O Partido Socialista tomou um anti-inflamatório. O poder incha as estruturas — de confiança, militância, de pessoas que gravitam à sua volta — e pode criar redomas. Se cada derrota traz uma lição positiva, a desta será a oportunidade para olhar para dentro, arrumar a casa, fazer uma pausa nas cavalgadas vencedoras para refletir, ser humilde.
Pedro Nuno Santos já tinha falado nessa humildade na forma como se atirou à campanha — como homem que erra e lida com os erros —, e os momentos de ‘fragilidade’ até foram apreciados, mas agora esse reconhecimento já não será unipessoal nem levantará suspeitas de ser tático: é imposto e alastra-se a todo um partido. A um PS que ia passar de uma era António Costa para uma era Pedro Nuno Santos em poucas semanas (com um pé na capitalização do legado e outro na autocrítica e olhos no futuro) apenas com um Congresso pelo meio, que nem sequer foi virado para dentro, já estava a pisar a pré-campanha e a apontar às câmaras. Não estou a duvidar das estratégias bem delineadas traçadas pelas cúpulas, mas foi perpassando alguma hesitação entre os apoios de base.
Nem sequer saberíamos se Pedro Nuno Santos teria os ministros da sua confiança ou iria herdar equipas por não ter havido circunstância para ruturas. A promessa era de sangue novo, os nomes que encabeçavam as listas davam sinais diferentes.
O discurso de Pedro Nuno Santos que define a noite eleitoral (é o PS que escolhe assumir a derrota) mostra desprendimento do poder e dá o vislumbre de uma liderança com mais tempo para construir o seu caminho e libertar-se de amarras.
Enquanto Pedro Nuno Santos procura a sua praia, o PS terá também a capacidade de começar a guiar o protesto, a capitalizar o descontentamento e a voltar a chamar eleitorado.
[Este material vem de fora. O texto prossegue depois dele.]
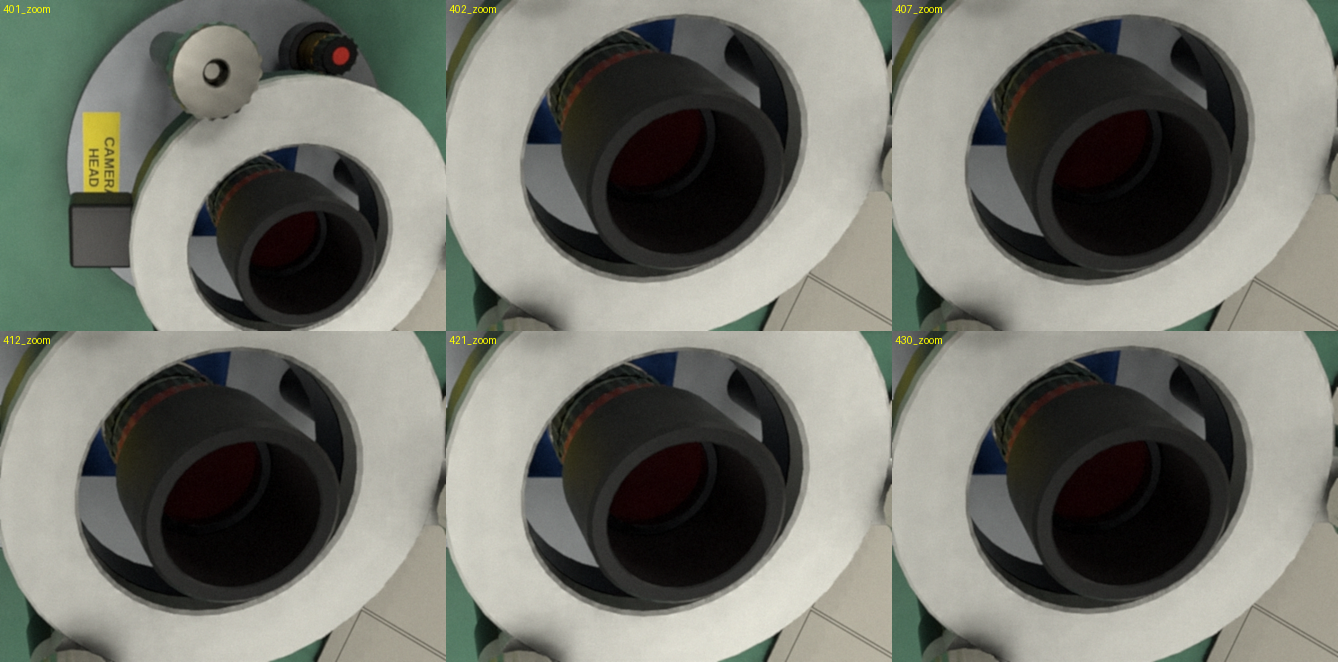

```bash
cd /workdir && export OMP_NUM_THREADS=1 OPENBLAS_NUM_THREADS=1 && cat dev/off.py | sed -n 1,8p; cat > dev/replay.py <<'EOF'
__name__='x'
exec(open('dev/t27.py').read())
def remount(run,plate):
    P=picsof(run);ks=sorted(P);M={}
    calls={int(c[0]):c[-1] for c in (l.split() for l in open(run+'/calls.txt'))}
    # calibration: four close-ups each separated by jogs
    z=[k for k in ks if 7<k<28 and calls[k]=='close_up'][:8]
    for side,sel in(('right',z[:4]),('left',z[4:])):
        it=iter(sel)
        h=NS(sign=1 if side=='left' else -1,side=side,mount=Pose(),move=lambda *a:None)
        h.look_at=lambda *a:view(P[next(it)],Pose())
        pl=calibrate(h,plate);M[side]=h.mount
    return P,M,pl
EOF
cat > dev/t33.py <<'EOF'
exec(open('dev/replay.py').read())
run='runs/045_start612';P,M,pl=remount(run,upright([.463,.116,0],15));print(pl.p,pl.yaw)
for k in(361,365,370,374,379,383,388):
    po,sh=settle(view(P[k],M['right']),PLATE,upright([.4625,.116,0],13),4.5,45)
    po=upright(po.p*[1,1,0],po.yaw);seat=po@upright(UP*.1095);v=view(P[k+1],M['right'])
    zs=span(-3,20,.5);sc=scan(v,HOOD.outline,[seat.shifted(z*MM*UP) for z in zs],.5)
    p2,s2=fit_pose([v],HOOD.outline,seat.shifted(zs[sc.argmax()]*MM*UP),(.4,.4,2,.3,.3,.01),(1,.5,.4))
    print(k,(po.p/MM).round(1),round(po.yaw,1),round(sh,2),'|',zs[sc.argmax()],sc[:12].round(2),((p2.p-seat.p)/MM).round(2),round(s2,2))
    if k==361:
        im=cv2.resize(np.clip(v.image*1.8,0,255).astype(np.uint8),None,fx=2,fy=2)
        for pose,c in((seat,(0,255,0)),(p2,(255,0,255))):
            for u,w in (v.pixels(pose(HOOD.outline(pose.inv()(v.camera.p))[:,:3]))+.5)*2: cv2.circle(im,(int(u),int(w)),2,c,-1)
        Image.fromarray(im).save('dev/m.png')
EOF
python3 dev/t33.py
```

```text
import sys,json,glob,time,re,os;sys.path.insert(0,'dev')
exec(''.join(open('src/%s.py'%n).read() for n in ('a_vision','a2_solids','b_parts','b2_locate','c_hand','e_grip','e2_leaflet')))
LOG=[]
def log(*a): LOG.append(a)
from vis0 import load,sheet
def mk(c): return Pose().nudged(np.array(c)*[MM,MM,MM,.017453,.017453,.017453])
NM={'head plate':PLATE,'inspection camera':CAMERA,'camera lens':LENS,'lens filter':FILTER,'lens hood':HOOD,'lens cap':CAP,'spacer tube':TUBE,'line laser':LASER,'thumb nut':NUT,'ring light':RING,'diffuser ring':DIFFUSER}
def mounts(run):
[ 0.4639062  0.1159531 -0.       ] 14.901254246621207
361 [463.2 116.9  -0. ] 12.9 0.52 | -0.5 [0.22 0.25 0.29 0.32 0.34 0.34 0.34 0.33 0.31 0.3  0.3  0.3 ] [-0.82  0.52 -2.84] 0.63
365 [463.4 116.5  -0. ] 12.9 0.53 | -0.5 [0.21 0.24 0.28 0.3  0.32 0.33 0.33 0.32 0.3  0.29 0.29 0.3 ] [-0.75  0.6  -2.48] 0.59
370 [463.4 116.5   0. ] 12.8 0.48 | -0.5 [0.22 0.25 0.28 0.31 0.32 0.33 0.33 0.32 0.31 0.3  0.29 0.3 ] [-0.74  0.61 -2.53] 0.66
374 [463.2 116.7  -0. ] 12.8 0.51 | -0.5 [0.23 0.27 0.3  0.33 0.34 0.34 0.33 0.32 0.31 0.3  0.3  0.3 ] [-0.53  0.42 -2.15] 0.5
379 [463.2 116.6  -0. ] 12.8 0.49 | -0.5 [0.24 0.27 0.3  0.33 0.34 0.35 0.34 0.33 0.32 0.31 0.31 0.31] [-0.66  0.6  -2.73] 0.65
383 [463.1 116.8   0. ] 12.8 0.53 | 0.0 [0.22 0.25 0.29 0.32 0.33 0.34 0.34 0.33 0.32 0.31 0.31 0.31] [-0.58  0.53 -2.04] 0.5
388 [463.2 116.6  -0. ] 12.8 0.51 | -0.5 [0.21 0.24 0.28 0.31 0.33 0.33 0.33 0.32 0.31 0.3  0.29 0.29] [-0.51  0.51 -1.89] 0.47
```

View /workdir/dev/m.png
Até poderá trazer exatamente a mesma visão para o país em matérias como habitação e economia, o ar é que estará desanuviado.
Era importante que mantivesse o mote do Portugal Inteiro, já que há muitos concelhos fora dos grandes centros onde as pessoas se sentem abandonadas pelos partidos do centrão, e nem os autarcas servem como bastiões ideológicos – às vezes, são indistinguíveis, à nora por terem desafios de governação local mais complexos do que construir coisas e empregar famílias.
A pressa não será amiga desta reflexão do PS e os eleitores serão exigentes.
Exigentes serão também (ou ainda mais) com o PSD, que tem apenas uma missão nada difícil: fazer tudo bem. Até aqui, Montenegro, rodeado por minas, tentou comprometer-se com o mínimo possível para evitar prejuízos, e beneficiou de uma condição que o colocaria sempre mais perto da vitória: não é o PS. Isso já não vai ser suficiente daqui para a frente.
Agora, a governar medida a medida, o escrutínio será absoluto. Será um Governo de um partido com um pin social-democrata, muito provavelmente influenciado por um partido ultraliberal. O algodão não vai enganar: se apresentar resultados e trouxer confiança, os eleitores vão dar-lhe força para governar em melhores condições aritméticas. Se se prostrar perante o Chega, aprovando medidas com grande taxa de rejeição no país (e agora não é uma questão de discurso ou de sentimentos, serão objetivamente votos a favor e contra carimbados nos registos da AR), é engolido num instante.
Apesar das divergências ideológicas que se tenham, há um compromisso de Montenegro de evitar ruturas em que se deve acreditar.
Resumindo: sejam meia dúzia de meses, um ano, dois ou três (quatro duvido), não será numa (não nesta) legislatura que se irá destruir o tecido económico e social do país — do ponto de vista de quem vota à esquerda. Pode perder-se tempo e retroceder nas respostas que precisavam de ser aceleradas (que, no meu entender, passariam muito mais por maior controlo do mercado de habitação do que por uma redução do IRC que não altera a vida das PME, para dar um exemplo), mas é também esse tempo de que o PS precisa para fazer o seu ato de contrição e os partidos à esquerda recuperarem a sua parte da rua.
Uma última nota: o facto de estarmos a sair de umas eleições em que o partido populista prometeu medidas simpáticas (aumentos de pensões, valorização das carreiras, mais apoios) em vez de propostas mais obviamente odiosas (cortar subsídios, “acabar com a mama”, “endireitar as contas”) é um dos melhores elogios que se pode fazer à política económica e financeira do PS. E pode matar a narrativa de que o PS entrega o país nas lonas para o PSD ter de recompor.
A mesma democracia que está ameaçada mostra-se ao mesmo tempo viva, com nuance, equilíbrio de forças, sem perpetuações no poder, recados do povo com participação em máximos e um Presidente da República que tem, finalmente, uma situação política tão rendilhada como costumam ser os seus raciocínios. Estamos vivos.